Celmatix company works to decode and destigmatize fertility misconceptions

Following last year’s Women’s March, the Celmatix team got to work to set standards for women’s reproductive health

Alongside countless crucial social media campaigns happening today–including sexual assault awareness hashtags such as #MeToo and #TimesUp–a company has raised awareness for fertility through the program #SaytheFword.  An article by Forbes explains the movement and provides details on the company:

  • What does Celmatix do? How does the company benefit fertility?
  • How did founder Piraye Beim create such a movement?
  • What are the details behind the campaign and how has it already been successful?

The Company: What does Celmatix do?

Celmatix released the Fertilome test in 2016 following seven years of research.  According to the article, this announcement was “the first comprehensive genetic test that reveals how a woman’s genes influence her reproductive health.”  While it is still a young program, statistics show that almost 100,000 women have benefitted from the test, and “the first babies conceived using treatment protocol changes informed by the Fertilome test are due later in 2018”, contributing to an exciting future of the company.

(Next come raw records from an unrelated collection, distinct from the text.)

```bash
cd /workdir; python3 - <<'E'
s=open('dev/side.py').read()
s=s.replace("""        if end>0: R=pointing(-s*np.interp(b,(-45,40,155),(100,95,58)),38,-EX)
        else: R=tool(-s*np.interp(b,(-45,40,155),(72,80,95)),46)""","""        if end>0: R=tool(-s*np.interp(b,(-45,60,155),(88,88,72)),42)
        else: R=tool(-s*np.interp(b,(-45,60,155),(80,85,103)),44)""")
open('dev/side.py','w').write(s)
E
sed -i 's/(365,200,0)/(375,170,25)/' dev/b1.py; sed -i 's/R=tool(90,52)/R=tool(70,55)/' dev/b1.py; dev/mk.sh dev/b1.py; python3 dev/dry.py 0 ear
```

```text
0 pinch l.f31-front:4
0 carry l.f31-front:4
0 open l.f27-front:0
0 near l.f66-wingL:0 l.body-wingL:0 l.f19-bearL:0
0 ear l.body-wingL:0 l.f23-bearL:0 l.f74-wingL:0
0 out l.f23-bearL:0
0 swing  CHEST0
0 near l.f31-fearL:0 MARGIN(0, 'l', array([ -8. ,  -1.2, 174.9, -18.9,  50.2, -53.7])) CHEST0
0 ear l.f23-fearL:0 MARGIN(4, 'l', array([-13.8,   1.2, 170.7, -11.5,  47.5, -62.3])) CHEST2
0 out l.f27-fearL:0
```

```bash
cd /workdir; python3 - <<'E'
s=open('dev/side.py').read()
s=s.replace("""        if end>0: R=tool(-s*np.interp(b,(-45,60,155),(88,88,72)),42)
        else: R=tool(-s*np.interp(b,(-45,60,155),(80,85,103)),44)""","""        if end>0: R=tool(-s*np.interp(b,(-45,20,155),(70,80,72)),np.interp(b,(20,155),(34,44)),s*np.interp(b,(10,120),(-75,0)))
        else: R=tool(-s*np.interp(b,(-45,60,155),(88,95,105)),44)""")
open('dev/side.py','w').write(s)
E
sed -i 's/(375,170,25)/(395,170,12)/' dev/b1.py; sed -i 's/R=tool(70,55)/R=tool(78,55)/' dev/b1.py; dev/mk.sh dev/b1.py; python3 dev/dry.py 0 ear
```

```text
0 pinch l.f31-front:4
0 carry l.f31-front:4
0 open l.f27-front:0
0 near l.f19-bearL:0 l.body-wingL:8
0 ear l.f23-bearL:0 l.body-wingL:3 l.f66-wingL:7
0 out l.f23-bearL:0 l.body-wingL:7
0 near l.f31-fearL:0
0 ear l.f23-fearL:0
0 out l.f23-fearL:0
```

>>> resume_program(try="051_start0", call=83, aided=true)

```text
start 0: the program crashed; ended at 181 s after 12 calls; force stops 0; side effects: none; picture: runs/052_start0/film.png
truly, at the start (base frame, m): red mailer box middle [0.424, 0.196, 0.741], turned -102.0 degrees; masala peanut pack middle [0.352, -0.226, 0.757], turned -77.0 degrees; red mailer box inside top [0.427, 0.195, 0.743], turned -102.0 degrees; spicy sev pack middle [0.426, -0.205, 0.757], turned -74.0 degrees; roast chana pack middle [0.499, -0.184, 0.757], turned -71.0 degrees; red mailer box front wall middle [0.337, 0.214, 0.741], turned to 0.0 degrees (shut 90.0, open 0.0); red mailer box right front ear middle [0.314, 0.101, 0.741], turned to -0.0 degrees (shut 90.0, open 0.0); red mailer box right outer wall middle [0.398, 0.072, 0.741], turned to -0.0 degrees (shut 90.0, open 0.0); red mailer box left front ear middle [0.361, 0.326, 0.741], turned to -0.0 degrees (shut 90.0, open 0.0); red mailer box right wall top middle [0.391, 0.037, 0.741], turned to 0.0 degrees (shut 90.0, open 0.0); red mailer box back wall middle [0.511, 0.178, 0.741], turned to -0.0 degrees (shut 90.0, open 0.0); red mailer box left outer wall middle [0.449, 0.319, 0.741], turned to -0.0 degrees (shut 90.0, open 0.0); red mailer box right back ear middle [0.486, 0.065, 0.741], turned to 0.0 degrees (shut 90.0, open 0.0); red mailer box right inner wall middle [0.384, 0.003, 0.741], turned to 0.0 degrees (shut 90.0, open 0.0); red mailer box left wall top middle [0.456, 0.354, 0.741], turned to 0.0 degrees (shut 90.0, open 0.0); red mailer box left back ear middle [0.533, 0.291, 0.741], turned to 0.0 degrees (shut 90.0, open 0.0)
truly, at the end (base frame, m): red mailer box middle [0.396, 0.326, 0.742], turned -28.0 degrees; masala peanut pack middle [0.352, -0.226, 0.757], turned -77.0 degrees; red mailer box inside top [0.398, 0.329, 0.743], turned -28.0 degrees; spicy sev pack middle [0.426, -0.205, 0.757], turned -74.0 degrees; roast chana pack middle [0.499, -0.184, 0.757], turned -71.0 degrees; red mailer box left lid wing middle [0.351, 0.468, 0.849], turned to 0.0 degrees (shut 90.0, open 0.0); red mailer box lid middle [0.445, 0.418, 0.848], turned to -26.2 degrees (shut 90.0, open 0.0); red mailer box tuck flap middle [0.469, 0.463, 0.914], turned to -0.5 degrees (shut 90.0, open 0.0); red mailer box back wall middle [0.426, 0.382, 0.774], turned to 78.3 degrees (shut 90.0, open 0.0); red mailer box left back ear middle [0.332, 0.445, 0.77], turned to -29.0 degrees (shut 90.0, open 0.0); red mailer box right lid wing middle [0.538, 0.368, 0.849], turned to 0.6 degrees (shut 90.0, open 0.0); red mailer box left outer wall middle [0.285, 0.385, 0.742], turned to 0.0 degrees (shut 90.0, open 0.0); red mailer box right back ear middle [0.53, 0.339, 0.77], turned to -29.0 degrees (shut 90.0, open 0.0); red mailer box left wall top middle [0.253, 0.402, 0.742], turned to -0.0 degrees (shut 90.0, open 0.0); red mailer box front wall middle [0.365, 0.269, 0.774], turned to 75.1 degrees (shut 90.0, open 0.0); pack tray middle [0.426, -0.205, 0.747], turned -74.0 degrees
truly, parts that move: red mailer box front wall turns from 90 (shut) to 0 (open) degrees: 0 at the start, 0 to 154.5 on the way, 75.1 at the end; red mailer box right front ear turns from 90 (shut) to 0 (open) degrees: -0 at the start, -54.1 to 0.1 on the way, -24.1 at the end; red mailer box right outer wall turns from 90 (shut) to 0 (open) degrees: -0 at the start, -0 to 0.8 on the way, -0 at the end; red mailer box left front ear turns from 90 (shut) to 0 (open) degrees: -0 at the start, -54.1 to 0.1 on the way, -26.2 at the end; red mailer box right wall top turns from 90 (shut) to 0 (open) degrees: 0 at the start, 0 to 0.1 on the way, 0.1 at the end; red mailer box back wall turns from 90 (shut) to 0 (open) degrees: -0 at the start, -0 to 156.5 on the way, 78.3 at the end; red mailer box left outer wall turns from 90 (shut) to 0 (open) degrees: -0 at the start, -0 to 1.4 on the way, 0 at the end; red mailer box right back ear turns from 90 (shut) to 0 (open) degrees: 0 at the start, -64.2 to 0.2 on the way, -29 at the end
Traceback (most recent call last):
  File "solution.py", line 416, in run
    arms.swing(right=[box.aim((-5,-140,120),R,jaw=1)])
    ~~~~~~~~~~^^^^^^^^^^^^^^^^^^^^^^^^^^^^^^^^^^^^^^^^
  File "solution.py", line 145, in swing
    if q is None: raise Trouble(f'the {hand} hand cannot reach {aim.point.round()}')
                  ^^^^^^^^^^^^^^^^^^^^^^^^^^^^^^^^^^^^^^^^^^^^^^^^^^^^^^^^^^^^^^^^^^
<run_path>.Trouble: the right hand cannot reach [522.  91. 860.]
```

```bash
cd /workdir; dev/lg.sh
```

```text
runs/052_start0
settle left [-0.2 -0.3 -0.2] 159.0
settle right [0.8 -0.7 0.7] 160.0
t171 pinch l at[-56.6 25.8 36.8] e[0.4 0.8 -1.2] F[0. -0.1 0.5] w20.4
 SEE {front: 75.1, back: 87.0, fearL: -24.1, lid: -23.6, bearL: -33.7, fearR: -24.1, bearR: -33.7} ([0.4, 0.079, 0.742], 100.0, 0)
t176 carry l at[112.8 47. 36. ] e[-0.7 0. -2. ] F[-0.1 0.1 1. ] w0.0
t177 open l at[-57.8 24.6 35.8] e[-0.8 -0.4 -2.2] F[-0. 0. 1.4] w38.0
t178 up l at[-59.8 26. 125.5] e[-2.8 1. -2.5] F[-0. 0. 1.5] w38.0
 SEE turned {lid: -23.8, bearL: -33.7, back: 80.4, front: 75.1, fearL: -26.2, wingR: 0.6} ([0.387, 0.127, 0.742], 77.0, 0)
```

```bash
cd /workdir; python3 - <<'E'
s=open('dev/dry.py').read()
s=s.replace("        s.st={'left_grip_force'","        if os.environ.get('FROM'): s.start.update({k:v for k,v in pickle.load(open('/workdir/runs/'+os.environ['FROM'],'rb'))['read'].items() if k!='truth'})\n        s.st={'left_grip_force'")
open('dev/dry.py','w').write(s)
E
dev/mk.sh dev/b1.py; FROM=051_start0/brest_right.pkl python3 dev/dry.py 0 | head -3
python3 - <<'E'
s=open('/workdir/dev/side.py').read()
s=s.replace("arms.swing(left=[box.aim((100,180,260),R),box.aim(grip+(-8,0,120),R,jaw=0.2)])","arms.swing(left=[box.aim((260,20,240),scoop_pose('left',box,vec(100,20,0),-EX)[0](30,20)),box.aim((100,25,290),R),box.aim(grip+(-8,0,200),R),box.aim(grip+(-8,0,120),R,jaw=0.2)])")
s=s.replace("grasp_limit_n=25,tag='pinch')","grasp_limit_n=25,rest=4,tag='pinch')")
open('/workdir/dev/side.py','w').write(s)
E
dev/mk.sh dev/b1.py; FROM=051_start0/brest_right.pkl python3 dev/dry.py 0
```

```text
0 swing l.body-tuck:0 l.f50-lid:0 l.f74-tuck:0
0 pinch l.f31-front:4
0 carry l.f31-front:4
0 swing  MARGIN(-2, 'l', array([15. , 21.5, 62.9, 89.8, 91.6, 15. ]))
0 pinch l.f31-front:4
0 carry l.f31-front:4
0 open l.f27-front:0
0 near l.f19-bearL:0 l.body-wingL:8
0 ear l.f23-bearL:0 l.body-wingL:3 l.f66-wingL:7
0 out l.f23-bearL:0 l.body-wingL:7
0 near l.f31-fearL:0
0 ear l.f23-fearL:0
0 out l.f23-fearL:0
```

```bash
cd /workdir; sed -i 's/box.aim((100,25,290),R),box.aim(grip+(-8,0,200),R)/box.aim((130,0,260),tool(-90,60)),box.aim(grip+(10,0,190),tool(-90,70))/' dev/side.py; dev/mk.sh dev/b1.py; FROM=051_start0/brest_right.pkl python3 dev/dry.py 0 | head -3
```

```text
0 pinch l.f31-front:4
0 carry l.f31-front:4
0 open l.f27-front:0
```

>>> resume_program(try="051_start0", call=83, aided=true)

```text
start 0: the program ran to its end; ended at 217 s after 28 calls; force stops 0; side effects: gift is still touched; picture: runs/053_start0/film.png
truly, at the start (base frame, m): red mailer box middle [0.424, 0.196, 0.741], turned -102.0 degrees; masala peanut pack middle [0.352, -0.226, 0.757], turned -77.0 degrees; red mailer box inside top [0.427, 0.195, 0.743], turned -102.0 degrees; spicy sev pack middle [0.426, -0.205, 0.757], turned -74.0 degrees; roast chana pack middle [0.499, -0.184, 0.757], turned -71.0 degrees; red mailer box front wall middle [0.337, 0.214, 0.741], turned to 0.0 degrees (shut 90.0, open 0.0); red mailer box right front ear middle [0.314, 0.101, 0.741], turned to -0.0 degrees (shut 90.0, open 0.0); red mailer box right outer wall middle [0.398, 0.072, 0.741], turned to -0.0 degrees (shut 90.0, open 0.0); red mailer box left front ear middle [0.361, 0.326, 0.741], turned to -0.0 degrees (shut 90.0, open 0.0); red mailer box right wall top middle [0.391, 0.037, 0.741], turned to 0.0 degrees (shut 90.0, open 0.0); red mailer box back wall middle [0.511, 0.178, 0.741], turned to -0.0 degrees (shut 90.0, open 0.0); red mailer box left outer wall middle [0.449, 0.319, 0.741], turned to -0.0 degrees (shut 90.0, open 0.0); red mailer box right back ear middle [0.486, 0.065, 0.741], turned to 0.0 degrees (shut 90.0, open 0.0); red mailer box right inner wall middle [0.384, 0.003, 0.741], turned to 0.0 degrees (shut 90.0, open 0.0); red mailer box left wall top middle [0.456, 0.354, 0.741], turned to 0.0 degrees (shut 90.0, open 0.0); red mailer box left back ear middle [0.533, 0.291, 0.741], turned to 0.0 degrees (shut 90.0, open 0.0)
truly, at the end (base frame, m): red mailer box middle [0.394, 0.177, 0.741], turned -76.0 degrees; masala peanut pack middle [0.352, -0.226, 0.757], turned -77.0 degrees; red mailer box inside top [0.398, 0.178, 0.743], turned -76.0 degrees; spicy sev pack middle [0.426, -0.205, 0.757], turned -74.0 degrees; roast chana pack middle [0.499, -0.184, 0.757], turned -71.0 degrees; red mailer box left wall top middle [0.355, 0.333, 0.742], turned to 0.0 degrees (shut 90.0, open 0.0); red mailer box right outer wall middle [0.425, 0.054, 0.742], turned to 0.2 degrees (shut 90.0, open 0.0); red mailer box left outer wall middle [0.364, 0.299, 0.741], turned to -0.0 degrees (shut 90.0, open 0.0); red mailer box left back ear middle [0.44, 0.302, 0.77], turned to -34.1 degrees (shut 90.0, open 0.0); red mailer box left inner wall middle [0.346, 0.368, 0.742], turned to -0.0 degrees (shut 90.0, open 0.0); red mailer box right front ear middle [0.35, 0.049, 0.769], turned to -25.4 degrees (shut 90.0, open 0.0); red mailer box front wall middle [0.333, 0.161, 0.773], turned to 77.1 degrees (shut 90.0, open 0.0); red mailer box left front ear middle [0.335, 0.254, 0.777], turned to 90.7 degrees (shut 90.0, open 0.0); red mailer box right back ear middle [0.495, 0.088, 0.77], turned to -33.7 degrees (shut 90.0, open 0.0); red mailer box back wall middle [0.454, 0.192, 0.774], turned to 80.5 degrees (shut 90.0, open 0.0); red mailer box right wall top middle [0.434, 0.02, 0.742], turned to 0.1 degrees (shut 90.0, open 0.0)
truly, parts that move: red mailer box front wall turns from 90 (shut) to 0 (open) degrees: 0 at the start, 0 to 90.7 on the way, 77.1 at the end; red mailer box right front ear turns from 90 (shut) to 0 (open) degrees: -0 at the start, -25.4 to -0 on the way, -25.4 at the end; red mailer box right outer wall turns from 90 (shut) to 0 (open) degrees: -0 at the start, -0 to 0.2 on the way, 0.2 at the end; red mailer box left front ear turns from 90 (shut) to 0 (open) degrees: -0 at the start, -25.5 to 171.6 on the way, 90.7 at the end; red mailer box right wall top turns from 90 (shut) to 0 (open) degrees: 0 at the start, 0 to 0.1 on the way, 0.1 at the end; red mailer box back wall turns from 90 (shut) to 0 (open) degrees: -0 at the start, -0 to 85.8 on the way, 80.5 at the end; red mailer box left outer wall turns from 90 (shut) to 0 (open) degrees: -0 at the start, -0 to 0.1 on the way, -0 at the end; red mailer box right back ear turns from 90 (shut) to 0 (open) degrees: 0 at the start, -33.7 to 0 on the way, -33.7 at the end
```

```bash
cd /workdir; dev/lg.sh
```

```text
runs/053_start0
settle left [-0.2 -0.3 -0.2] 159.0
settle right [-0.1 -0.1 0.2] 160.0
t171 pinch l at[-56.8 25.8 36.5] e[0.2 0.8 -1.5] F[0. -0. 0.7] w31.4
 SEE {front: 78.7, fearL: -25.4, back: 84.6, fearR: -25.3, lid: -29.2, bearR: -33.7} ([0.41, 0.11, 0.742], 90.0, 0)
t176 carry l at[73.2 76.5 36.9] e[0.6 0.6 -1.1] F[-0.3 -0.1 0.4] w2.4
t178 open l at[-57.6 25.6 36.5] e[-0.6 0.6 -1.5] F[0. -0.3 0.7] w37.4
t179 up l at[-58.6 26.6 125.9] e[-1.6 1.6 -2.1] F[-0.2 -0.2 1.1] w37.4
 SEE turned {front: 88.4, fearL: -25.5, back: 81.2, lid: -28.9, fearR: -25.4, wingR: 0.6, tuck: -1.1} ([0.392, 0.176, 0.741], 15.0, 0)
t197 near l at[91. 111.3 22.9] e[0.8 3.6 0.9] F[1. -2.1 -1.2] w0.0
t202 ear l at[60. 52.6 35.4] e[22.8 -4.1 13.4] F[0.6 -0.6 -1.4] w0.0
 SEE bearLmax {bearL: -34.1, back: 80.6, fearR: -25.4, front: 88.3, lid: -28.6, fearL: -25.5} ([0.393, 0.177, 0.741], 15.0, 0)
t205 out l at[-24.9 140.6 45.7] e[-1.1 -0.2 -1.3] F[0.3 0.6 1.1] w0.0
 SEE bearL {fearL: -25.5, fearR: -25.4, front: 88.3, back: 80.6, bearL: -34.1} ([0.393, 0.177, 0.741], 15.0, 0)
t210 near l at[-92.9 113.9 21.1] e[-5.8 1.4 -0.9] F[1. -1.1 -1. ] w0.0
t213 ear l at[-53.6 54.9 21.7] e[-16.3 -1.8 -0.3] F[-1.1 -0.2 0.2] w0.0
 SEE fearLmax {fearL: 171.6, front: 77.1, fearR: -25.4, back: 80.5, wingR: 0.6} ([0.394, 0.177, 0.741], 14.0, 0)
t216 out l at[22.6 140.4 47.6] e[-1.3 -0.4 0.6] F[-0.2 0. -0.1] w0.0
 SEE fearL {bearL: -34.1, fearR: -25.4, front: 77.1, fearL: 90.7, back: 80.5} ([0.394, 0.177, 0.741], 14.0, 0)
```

The founder, Piraye Beim, has assisted raising $61.6 million for the company, which will continue to go towards more research and genetic testing for mothers and soon-to-be-mothers allow them to make informed decisions about their fertility and reproduction:

“I’m very proud of what we’ve done scientifically and as a business bringing women new health insights, but it’s not enough,” said Beim, “Our work won’t be done until we can help people feel comfortable accessing this information, using it to take proactive control of their health and talking about it because there is no longer a stigma.”

 

The Founder: Beim

Beim’s connection to the company and to the research is personal, as she was diagnosed with diminished ovarian reserve, a “condition that comprises a woman’s fertility over time.”  As a result of the diagnosis but still a want for children, she had three children in four years with her husband, which included fertility struggles such as a miscarriage with the first pregnancy.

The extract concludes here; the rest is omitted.